- Born: 1925 New York City
- Died: April 15, 1982 (aged 56) Morristown, New Jersey
- Education: Kansas City Art Institute, New York University, The New School for Social Research
- Known for: Installation art

= Irene Krugman =

American sculptor

Irene Krugman (1925–15 April 1982) was an American artist, known for creating installations, using a limited number of simplified forms that are repeated on different scales.

Krugman was born in New York City. She studied at the Kansas City Art Institute, New York University, and the New School for Social Research with Yasuo Kuniyoshi. She exhibited widely, in group and solo shows, and her work is owned by the Newark Museum, the New Jersey State Museum, Michigan State University, University of Notre Dame, and Rowan University Art Gallery, among others.

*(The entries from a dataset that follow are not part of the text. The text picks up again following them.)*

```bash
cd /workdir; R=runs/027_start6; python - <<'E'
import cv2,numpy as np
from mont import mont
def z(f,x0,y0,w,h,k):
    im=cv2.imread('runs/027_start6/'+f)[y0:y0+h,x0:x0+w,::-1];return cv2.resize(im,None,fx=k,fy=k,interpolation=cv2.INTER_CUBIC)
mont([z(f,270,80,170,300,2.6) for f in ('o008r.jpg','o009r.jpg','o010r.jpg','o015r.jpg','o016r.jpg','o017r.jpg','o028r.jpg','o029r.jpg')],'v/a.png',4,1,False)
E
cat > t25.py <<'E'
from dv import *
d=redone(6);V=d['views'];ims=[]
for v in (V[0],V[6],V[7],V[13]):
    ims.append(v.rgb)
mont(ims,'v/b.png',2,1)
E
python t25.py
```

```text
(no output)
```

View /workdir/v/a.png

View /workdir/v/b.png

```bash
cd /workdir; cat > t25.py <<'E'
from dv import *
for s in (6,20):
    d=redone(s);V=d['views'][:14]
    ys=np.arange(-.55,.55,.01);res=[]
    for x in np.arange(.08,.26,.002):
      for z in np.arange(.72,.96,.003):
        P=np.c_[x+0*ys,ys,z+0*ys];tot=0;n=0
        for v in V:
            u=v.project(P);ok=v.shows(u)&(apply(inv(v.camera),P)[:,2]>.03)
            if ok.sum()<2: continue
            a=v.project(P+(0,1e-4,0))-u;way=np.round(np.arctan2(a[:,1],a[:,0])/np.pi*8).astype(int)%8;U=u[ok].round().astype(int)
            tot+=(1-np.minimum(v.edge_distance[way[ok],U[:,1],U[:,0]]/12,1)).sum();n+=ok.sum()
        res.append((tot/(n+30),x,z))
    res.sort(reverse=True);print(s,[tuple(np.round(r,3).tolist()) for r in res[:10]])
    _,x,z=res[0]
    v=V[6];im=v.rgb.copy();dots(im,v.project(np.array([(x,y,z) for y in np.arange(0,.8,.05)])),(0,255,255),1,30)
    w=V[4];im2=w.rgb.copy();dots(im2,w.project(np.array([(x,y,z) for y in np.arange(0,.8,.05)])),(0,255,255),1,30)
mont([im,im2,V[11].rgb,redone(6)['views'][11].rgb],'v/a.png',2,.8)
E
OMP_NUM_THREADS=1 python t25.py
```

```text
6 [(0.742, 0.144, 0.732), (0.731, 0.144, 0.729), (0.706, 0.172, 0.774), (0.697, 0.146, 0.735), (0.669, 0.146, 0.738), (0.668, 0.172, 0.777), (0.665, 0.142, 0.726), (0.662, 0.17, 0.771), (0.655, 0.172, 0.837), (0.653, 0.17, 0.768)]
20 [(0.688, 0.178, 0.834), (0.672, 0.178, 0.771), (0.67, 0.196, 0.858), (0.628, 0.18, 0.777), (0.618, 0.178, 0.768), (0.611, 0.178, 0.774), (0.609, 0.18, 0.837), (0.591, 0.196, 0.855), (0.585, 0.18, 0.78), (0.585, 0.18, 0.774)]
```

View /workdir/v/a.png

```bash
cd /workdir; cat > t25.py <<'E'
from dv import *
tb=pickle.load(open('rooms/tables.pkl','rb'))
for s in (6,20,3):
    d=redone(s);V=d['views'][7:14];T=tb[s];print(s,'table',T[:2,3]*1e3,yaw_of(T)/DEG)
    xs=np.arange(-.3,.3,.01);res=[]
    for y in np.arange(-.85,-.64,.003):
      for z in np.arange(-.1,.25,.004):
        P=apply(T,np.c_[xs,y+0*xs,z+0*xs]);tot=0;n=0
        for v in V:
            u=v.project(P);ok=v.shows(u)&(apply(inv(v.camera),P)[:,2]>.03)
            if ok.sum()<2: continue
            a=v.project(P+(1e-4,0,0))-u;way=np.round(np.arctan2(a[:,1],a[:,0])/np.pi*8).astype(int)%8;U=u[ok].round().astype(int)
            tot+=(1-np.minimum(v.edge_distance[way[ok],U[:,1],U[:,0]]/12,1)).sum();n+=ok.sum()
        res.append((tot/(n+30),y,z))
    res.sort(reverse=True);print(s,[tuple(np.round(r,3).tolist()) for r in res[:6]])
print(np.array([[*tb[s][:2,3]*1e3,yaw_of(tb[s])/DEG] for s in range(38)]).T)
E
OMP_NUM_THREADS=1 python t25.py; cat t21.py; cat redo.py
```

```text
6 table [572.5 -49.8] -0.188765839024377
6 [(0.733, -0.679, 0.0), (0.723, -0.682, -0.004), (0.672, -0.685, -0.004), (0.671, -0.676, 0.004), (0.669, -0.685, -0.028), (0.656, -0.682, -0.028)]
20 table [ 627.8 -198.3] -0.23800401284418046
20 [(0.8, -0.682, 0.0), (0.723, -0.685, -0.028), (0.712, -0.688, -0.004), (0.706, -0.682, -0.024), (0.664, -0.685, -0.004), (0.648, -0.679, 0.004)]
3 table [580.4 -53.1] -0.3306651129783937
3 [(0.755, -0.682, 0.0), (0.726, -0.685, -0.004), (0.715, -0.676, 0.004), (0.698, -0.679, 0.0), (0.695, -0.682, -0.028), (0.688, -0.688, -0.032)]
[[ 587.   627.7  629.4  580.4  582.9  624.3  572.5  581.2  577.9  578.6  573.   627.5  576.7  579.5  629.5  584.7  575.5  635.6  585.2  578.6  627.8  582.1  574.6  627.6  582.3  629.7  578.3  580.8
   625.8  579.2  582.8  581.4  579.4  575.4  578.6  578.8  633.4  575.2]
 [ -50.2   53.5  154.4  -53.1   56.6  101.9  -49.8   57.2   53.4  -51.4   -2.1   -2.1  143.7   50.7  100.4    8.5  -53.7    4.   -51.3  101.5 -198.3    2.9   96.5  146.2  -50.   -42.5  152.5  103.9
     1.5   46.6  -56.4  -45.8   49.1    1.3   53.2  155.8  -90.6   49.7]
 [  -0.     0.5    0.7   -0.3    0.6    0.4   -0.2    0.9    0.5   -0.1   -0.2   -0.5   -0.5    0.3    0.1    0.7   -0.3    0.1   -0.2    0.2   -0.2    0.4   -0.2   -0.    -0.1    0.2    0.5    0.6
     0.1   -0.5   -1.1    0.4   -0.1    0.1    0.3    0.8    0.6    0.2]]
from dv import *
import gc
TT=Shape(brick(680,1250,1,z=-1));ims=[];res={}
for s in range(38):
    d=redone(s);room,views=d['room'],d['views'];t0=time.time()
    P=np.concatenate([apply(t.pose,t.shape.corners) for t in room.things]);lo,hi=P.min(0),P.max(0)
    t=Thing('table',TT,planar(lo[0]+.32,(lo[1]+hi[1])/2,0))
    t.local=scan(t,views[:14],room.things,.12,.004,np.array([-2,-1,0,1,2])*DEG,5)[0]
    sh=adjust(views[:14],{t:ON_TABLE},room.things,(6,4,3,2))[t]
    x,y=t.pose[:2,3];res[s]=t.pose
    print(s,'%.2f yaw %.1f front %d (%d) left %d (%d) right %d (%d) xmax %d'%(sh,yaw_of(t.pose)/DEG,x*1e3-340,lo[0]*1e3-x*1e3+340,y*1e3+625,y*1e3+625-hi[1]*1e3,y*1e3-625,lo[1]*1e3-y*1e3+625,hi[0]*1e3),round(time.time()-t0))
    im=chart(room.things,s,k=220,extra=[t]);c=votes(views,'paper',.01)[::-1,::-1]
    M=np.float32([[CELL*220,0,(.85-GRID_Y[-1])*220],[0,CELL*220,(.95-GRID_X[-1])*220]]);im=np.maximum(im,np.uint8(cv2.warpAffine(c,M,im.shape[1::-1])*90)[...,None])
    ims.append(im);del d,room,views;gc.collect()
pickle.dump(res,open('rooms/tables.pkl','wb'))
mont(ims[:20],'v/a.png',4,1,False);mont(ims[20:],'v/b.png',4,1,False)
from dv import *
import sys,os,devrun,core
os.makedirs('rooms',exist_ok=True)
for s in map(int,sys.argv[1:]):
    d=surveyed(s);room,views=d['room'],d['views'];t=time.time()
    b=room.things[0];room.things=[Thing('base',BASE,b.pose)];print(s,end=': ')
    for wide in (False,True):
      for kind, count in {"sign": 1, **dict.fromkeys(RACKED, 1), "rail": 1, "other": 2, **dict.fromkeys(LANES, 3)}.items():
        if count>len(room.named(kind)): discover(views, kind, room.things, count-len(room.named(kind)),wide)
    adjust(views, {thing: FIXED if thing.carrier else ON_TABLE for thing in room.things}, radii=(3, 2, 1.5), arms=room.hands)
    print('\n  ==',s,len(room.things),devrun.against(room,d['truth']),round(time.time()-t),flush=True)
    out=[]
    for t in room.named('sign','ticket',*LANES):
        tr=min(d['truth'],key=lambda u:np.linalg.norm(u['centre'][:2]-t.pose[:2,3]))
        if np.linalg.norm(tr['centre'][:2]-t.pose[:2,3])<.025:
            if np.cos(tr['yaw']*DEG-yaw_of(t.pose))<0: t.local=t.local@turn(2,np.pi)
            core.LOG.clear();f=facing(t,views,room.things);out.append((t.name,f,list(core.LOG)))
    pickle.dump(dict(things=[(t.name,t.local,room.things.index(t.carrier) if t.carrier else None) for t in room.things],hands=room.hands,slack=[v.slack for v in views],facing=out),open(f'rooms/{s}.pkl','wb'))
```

Her work was praised in The New York Times by Grace Glueck, who noted that Krugman's installation at the City University of New York in 1977 consisted of a "mastaba-shape" and "mirror-lined boxes of unfinished wood that carry within themselves identical smaller structures reflected by the mirrors," which she called "an imaginative idea, imaginatively executed." In response to her solo exhibition at OK Harris Gallery in 1978, a reviewer in Arts Magazine characterized Krugman's work as "a model for our perception of the larger world which is also self-reflexive, limited, in other words, by our capacity to measure and know it."

Krugman and her husband, Leonard (1919-1989), lived in Morristown, New Jersey. Their son, Michael Krugman (1951–2016), was a practitioner of self-healing and developed the Sounder Sleep System, a treatment for people suffering from insomnia. Irene Krugman died of cancer, aged 56.